The grant offered by CRF will be used to ensure continued operations amid the coronavirus pandemic.

The National Holocaust Centre and Museum has been awarded £75,000 as part of the British government's £1.57 billion Culture Recovery Fund (CRF) to help the institution face the challenges of the ongoing coronavirus pandemic, according to a Wednesday press release from the center.

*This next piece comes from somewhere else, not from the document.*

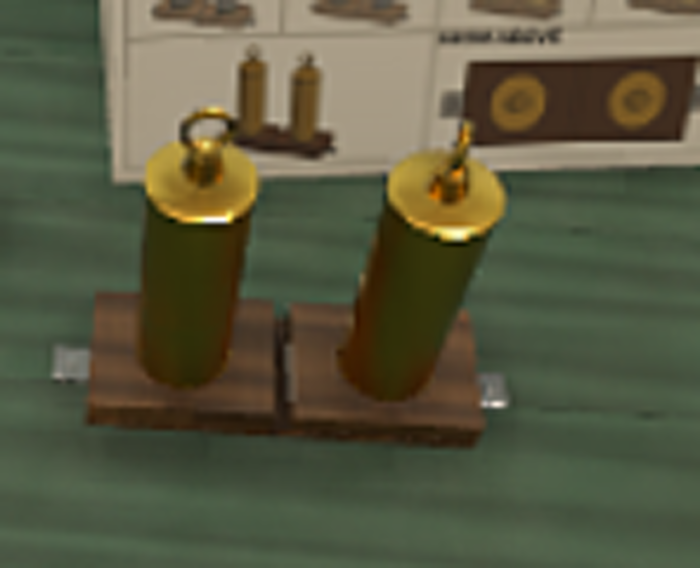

The National Holocaust Centre and Museum is among 1,385 cultural and creative organizations receiving financial aid in order to continue operating. This week, the CRF also announced an investment of £257 million in a first round of grants being provided to numerous institutions, which is being administered by Arts Council England (ACE). Further rounds of financial aid will be announced at a later date.The Centre and Museum prior to the coronavirus pandemic has been accepting up to 800 school children every week, to take part in learning programs, in addition to hearing stories from Holocaust survivors.

The grant offered by CRF will be used to ensure continued operations and to enhance its ‘phygital’ operating model, which includes a mix of livestreaming and offline programs that meets the needs of schools in accordance with coronavirus regulations. This will allow school children and adults to still meet Holocaust survivors and learn from their experiences.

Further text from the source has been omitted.